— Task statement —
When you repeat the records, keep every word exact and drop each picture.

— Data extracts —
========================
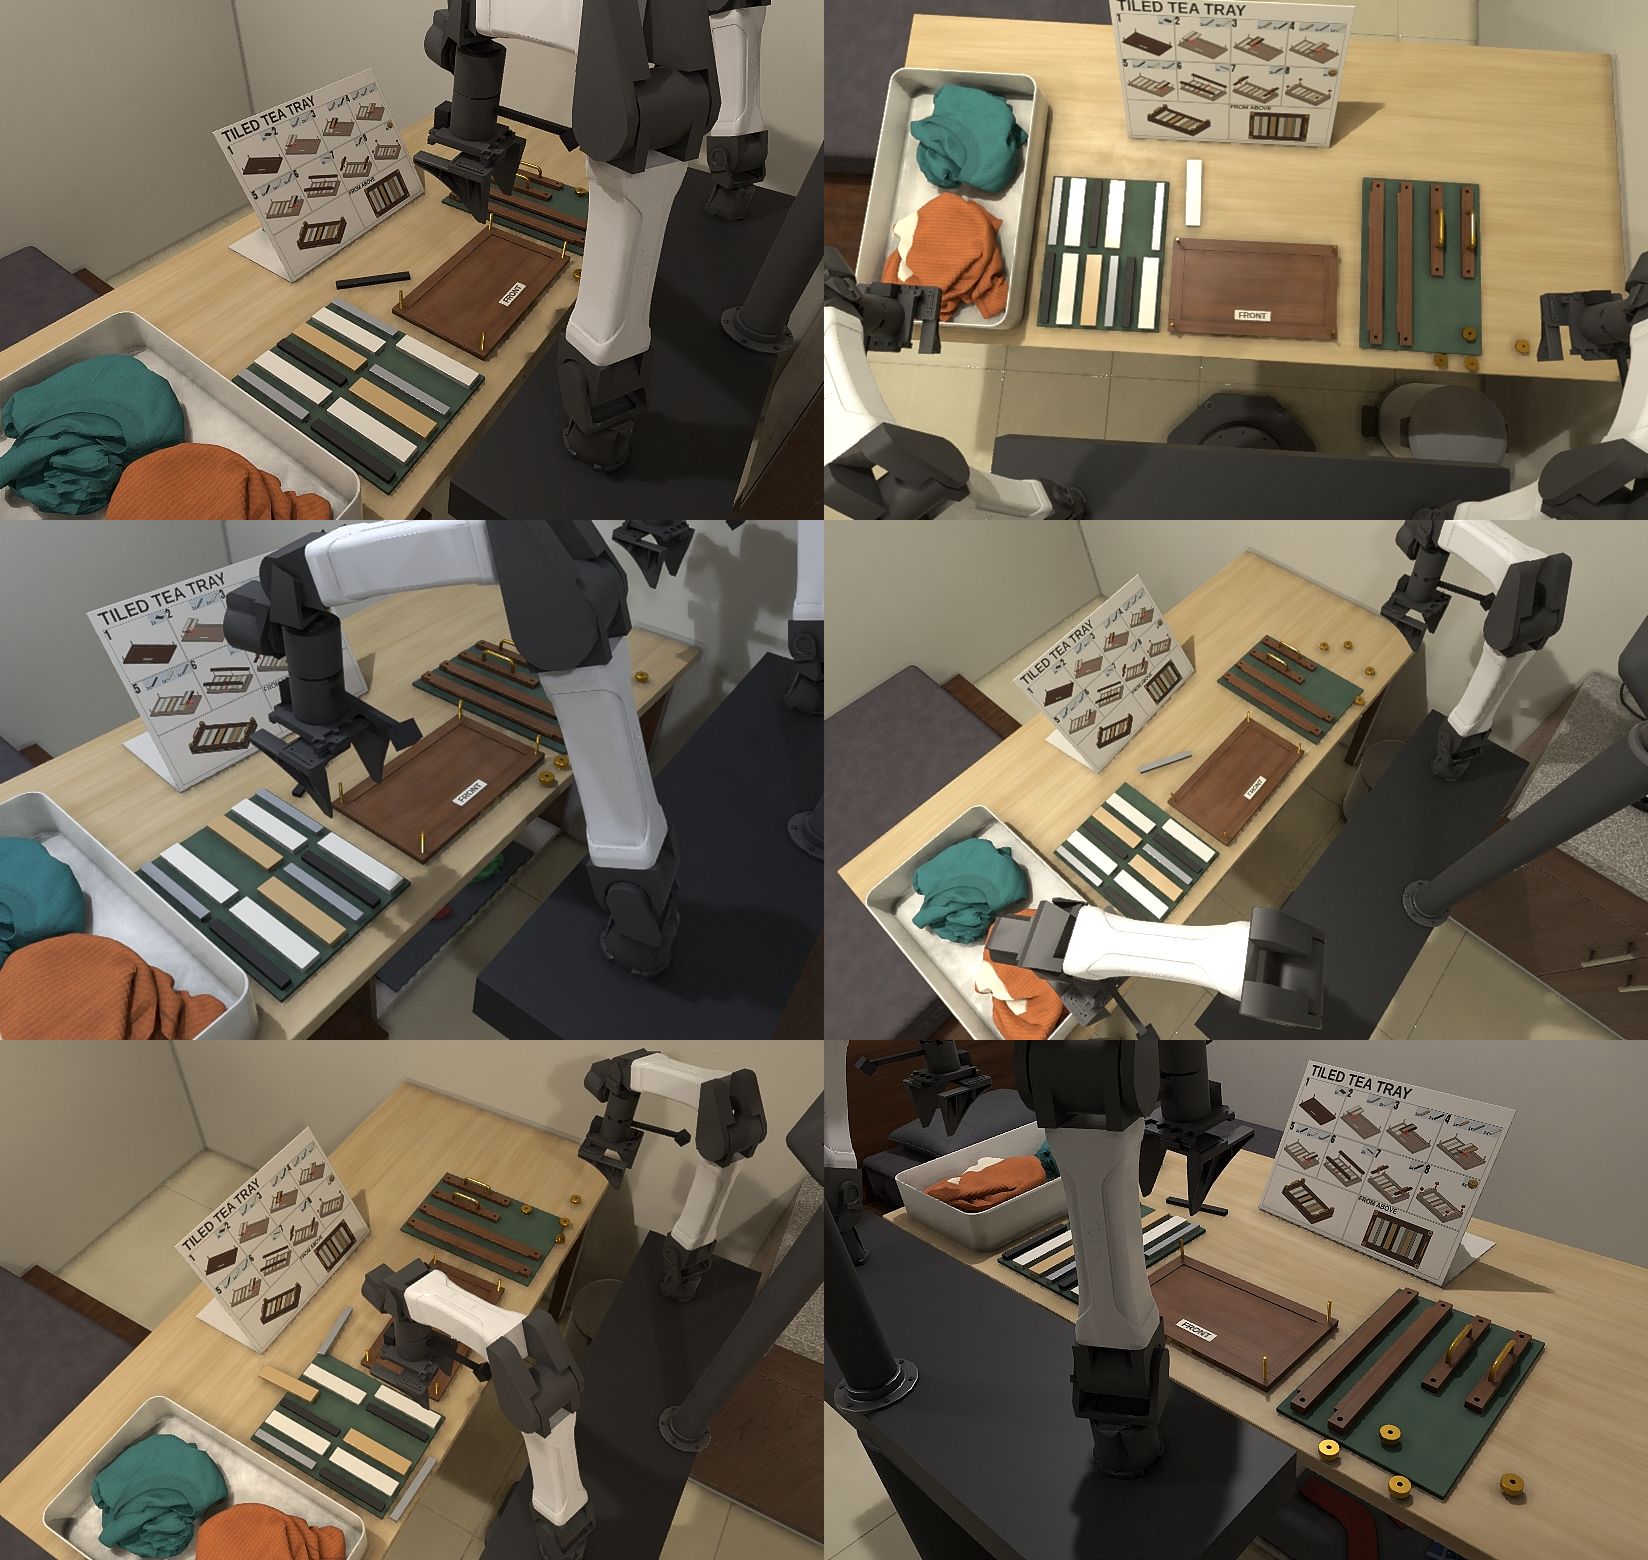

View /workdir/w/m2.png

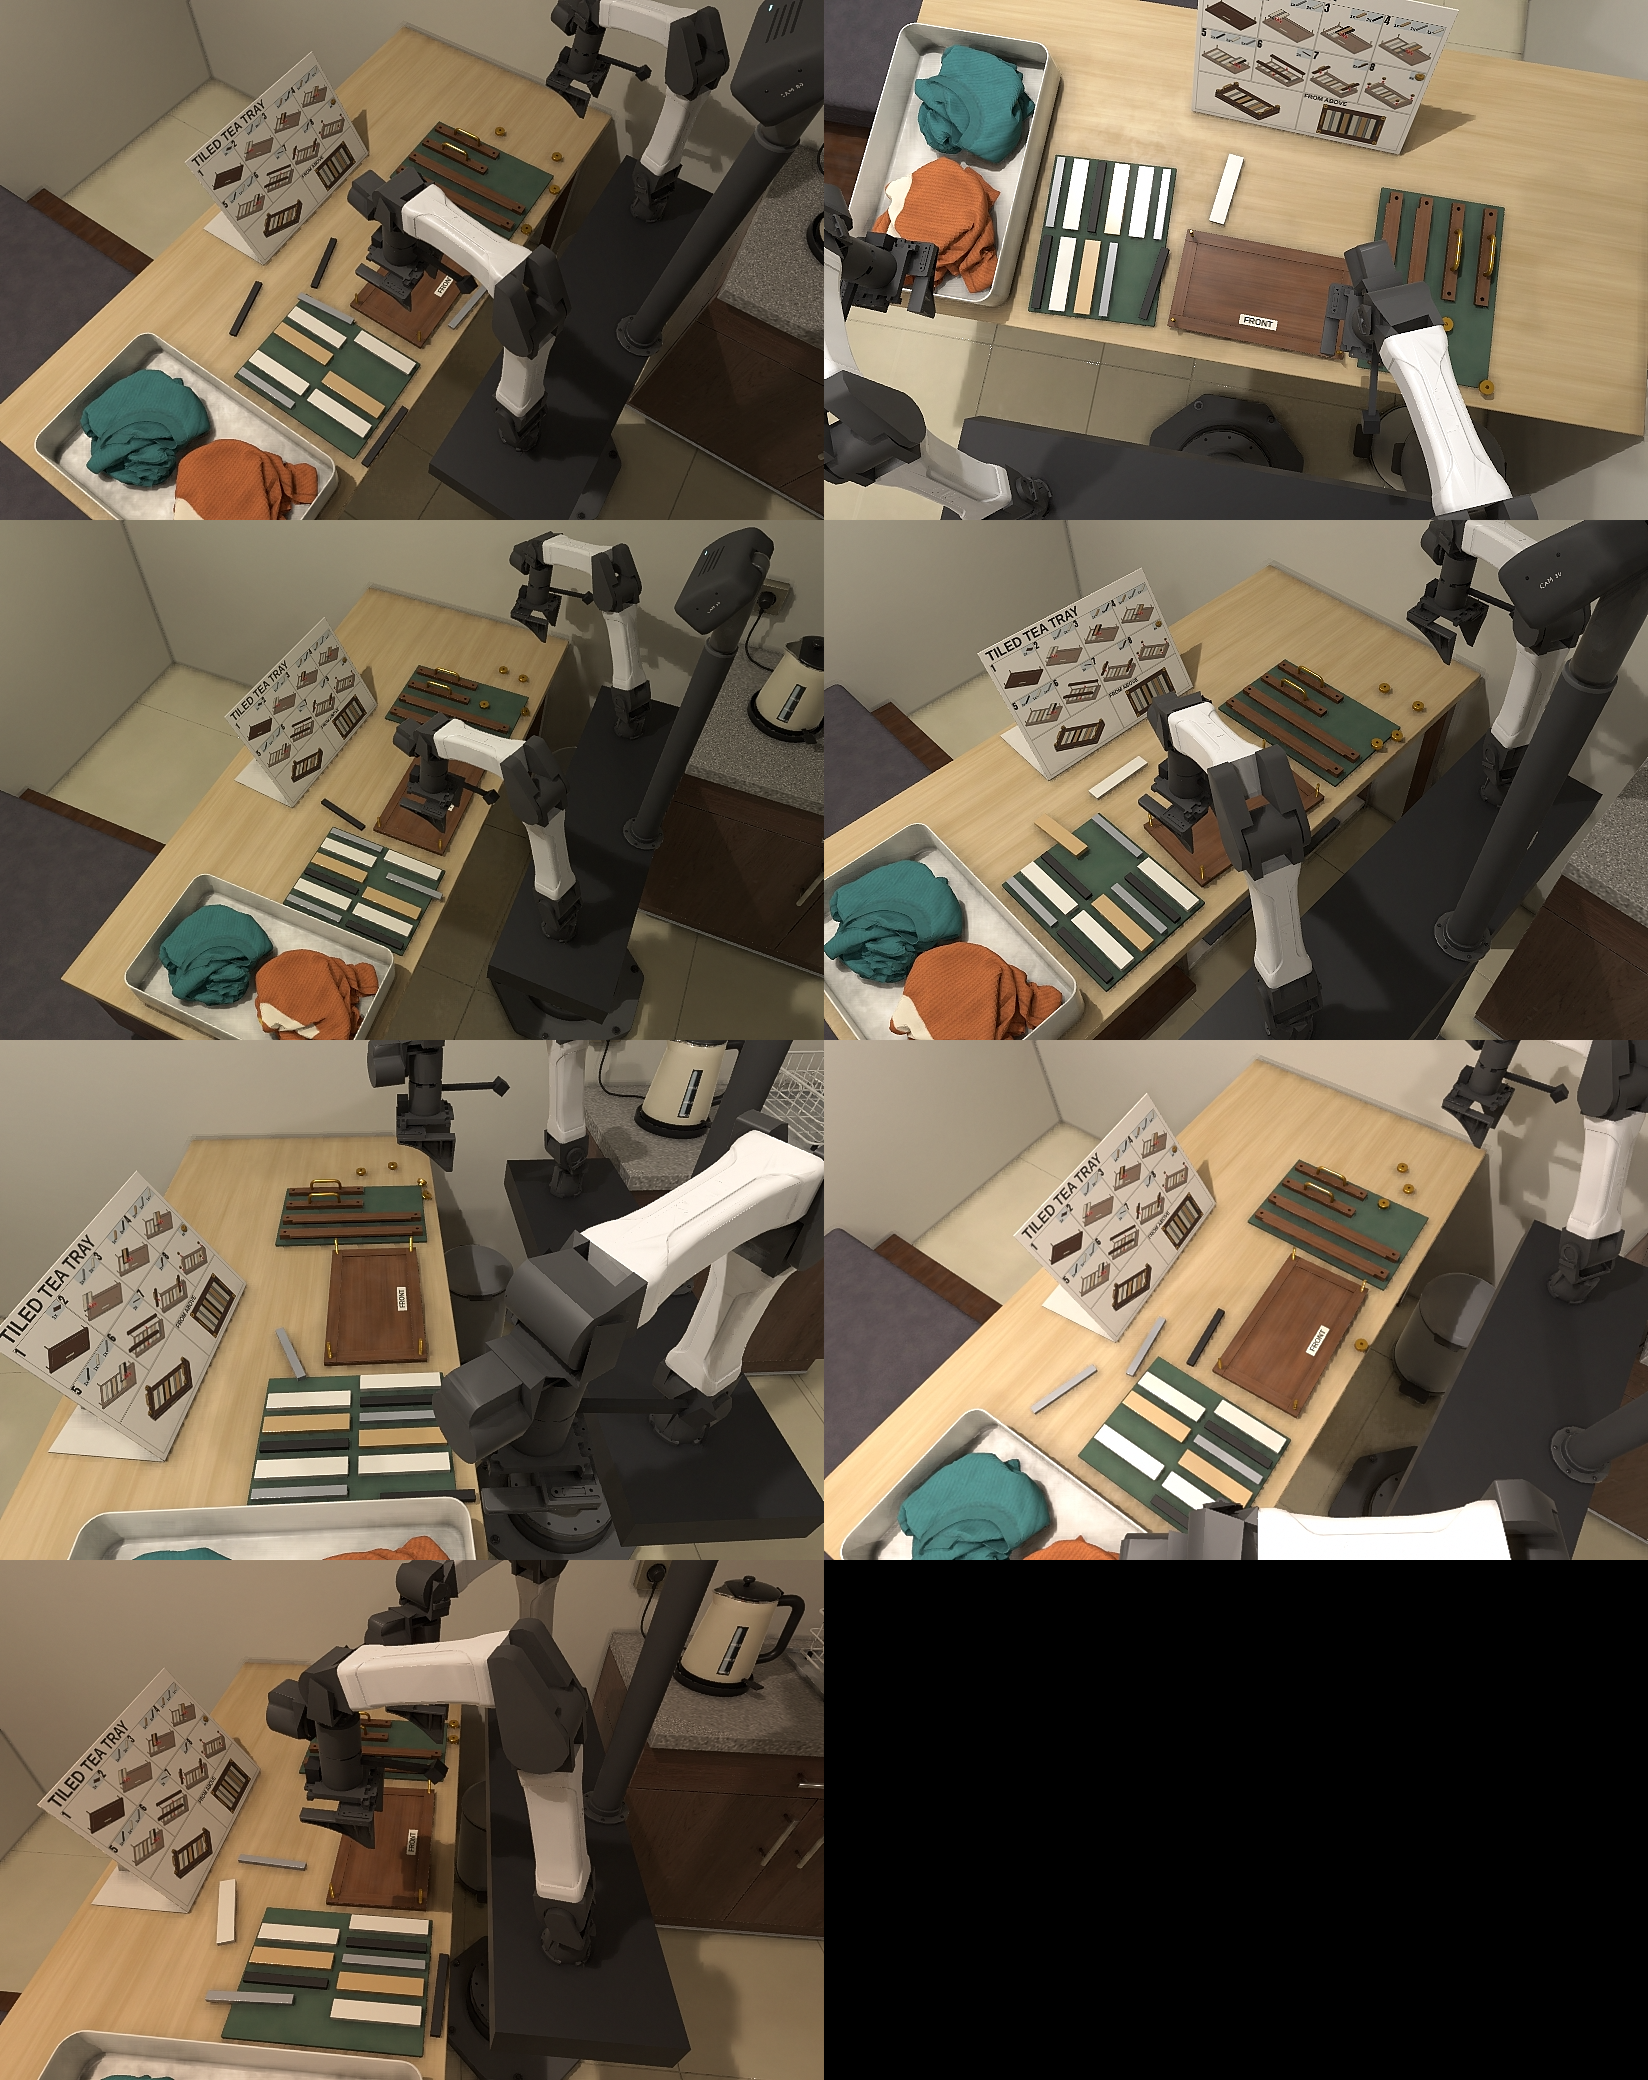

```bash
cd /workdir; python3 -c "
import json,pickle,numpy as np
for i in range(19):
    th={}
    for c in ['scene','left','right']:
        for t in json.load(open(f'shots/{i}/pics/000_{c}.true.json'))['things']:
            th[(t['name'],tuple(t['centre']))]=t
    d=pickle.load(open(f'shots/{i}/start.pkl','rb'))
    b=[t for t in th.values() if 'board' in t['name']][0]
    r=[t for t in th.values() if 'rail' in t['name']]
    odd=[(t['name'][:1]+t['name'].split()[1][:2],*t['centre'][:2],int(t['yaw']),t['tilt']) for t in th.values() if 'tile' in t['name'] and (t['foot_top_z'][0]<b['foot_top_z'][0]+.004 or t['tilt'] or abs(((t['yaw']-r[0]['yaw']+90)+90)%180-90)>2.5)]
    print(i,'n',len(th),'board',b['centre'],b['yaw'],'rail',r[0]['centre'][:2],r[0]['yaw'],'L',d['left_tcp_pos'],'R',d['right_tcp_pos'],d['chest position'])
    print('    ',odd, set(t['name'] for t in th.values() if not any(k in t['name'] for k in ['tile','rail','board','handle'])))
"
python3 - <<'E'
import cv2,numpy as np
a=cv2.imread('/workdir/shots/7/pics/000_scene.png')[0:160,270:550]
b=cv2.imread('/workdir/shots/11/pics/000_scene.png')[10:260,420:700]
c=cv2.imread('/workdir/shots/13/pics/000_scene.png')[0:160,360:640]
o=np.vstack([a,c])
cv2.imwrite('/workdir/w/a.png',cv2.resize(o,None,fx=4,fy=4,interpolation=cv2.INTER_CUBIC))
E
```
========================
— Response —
View /workdir/w/m2.png


```bash
cd /workdir; python3 -c "
import json,pickle,numpy as np
for i in range(19):
    th={}
    for c in ['scene','left','right']:
        for t in json.load(open(f'shots/{i}/pics/000_{c}.true.json'))['things']:
            th[(t['name'],tuple(t['centre']))]=t
    d=pickle.load(open(f'shots/{i}/start.pkl','rb'))
    b=[t for t in th.values() if 'board' in t['name']][0]
    r=[t for t in th.values() if 'rail' in t['name']]
    odd=[(t['name'][:1]+t['name'].split()[1][:2],*t['centre'][:2],int(t['yaw']),t['tilt']) for t in th.values() if 'tile' in t['name'] and (t['foot_top_z'][0]<b['foot_top_z'][0]+.004 or t['tilt'] or abs(((t['yaw']-r[0]['yaw']+90)+90)%180-90)>2.5)]
    print(i,'n',len(th),'board',b['centre'],b['yaw'],'rail',r[0]['centre'][:2],r[0]['yaw'],'L',d['left_tcp_pos'],'R',d['right_tcp_pos'],d['chest position'])
    print('    ',odd, set(t['name'] for t in th.values() if not any(k in t['name'] for k in ['tile','rail','board','handle'])))
"
python3 - <<'E'
import cv2,numpy as np
a=cv2.imread('/workdir/shots/7/pics/000_scene.png')[0:160,270:550]
b=cv2.imread('/workdir/shots/11/pics/000_scene.png')[10:260,420:700]
c=cv2.imread('/workdir/shots/13/pics/000_scene.png')[0:160,360:640]
o=np.vstack([a,c])
cv2.imwrite('/workdir/w/a.png',cv2.resize(o,None,fx=4,fy=4,interpolation=cv2.INTER_CUBIC))
E
```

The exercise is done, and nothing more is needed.